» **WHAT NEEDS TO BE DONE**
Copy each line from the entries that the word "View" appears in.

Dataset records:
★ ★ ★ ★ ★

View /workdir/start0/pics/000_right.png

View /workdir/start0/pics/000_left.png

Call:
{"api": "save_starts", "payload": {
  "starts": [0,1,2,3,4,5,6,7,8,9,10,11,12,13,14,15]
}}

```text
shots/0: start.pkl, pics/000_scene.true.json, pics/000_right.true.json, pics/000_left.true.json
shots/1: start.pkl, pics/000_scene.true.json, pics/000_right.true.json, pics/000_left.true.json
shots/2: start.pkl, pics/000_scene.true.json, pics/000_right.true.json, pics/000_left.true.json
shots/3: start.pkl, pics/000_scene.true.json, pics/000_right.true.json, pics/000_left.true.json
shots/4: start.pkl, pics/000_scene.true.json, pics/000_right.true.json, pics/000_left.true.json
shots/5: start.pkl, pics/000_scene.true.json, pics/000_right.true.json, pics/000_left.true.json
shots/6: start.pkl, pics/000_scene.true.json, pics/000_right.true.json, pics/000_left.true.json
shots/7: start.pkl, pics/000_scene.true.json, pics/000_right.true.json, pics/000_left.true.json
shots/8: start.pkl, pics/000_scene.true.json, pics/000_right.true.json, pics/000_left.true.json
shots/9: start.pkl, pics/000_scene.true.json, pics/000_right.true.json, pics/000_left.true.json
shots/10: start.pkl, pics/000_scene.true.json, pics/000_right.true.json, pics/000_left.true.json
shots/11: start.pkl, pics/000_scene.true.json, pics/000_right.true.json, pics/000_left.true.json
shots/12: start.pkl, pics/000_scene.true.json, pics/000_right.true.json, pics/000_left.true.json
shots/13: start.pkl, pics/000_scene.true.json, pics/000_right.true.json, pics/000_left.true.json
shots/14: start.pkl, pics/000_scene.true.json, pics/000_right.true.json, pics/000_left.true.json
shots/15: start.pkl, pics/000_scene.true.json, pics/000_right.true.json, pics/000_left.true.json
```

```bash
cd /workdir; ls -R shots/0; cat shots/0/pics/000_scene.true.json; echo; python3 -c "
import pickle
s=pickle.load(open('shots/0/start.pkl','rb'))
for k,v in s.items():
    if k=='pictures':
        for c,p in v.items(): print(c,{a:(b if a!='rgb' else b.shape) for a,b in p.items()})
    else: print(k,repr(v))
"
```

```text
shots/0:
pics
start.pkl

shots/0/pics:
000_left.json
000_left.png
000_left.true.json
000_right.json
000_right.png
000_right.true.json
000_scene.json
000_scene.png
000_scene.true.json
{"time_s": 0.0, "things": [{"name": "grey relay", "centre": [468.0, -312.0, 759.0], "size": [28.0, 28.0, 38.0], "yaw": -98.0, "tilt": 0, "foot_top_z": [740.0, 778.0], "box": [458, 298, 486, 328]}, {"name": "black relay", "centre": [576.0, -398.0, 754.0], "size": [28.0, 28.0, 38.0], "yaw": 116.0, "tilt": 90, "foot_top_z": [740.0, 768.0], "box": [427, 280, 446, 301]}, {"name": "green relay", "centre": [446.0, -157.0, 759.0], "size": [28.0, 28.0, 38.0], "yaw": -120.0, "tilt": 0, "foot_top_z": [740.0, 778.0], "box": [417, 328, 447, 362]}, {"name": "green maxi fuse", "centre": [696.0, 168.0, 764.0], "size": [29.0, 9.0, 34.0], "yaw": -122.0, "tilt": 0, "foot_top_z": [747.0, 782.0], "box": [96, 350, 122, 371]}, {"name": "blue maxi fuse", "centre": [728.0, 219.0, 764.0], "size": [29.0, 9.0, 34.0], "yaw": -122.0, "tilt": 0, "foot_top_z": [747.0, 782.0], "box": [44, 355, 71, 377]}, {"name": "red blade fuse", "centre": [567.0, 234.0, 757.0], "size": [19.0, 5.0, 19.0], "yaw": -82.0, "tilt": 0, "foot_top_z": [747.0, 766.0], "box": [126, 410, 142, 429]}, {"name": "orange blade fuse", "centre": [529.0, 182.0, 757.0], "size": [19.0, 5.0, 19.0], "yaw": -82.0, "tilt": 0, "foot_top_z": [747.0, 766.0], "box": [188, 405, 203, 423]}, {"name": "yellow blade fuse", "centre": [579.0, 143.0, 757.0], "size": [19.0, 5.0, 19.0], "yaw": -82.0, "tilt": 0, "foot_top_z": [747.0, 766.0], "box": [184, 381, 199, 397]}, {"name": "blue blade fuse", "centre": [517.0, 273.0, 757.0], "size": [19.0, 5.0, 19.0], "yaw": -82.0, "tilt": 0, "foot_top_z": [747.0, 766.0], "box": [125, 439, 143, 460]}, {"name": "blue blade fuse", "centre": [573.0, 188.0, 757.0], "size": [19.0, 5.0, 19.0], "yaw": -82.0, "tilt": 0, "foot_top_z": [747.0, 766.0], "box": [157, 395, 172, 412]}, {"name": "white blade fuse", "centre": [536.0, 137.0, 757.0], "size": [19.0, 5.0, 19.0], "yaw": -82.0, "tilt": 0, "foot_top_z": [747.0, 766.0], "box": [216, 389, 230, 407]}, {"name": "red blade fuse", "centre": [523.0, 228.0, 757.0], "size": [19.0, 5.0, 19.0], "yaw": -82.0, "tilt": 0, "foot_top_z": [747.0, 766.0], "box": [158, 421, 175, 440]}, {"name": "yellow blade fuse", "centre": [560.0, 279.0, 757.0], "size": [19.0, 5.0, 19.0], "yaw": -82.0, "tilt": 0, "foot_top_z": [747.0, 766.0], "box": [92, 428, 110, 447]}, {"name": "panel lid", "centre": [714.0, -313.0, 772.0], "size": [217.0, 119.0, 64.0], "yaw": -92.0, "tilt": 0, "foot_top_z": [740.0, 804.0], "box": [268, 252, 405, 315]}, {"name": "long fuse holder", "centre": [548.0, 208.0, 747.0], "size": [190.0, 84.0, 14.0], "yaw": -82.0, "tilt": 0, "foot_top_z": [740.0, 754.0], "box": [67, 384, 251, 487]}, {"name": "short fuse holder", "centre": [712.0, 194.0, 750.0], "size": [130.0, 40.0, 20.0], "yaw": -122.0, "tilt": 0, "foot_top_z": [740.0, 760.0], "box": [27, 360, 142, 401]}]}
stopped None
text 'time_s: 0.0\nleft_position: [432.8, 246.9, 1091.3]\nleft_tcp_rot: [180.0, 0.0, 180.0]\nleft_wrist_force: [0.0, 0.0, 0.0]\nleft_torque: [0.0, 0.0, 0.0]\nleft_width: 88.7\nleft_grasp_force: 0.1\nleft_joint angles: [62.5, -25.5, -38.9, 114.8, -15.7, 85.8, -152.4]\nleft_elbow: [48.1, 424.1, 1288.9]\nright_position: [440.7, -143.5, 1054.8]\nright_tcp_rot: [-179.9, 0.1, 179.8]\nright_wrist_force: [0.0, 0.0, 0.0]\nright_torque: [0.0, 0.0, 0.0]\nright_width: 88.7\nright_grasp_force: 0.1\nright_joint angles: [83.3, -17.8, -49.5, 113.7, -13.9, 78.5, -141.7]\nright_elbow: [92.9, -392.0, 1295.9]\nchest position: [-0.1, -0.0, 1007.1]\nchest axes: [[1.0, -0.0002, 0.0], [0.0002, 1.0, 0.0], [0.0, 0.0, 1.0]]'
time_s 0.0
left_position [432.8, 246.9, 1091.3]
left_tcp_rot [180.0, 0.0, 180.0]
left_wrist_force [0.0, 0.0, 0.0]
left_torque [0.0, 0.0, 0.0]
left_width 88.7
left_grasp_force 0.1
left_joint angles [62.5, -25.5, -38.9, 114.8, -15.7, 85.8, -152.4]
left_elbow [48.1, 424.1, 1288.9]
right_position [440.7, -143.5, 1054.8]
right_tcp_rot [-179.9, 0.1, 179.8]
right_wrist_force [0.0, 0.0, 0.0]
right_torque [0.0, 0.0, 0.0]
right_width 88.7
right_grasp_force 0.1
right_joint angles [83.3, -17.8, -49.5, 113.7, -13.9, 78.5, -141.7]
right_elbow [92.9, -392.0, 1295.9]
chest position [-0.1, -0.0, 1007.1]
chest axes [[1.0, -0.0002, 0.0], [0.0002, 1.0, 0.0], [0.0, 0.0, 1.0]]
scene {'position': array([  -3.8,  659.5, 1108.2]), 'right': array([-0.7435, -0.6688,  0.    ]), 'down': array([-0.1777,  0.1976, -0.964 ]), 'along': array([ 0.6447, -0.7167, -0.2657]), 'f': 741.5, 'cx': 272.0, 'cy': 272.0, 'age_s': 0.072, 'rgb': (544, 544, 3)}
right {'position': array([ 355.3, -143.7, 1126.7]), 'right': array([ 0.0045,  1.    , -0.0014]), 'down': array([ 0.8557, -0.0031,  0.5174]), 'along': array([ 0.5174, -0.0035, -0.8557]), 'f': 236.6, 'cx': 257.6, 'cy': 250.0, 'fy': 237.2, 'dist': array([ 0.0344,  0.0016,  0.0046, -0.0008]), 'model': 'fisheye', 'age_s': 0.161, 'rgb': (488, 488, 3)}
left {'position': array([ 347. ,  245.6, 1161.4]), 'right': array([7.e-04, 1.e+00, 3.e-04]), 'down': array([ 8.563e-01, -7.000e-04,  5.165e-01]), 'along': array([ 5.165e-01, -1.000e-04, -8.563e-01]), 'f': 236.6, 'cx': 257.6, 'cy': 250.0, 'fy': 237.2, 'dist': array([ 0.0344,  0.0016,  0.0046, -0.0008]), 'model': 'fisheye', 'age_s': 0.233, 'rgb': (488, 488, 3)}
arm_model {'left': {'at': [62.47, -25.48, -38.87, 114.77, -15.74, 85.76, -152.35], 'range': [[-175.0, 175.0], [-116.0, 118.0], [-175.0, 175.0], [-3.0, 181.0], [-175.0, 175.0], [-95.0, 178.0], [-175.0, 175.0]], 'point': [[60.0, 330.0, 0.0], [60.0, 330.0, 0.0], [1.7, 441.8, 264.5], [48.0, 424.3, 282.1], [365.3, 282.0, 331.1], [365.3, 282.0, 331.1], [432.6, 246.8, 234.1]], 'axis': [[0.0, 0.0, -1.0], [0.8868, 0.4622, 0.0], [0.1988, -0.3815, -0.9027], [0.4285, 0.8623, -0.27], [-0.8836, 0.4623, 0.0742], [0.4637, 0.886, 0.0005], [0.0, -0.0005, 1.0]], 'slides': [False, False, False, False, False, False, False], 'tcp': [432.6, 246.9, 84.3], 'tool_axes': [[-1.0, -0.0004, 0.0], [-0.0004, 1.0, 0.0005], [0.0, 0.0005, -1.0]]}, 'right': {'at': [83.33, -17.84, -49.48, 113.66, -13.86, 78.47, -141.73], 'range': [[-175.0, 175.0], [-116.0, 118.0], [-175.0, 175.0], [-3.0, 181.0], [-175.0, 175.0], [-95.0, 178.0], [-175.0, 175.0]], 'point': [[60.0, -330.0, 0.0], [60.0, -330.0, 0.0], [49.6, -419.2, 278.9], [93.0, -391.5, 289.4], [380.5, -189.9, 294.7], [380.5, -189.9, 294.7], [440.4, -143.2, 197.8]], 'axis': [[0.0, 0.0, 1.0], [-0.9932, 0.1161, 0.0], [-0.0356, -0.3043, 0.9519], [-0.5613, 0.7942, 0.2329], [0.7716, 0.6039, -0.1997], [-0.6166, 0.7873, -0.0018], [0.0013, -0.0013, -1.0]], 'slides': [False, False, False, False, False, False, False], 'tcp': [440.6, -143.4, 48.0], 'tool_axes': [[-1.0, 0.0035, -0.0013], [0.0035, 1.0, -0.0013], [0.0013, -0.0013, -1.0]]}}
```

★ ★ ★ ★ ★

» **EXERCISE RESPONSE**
View /workdir/start0/pics/000_right.png
View /workdir/start0/pics/000_left.png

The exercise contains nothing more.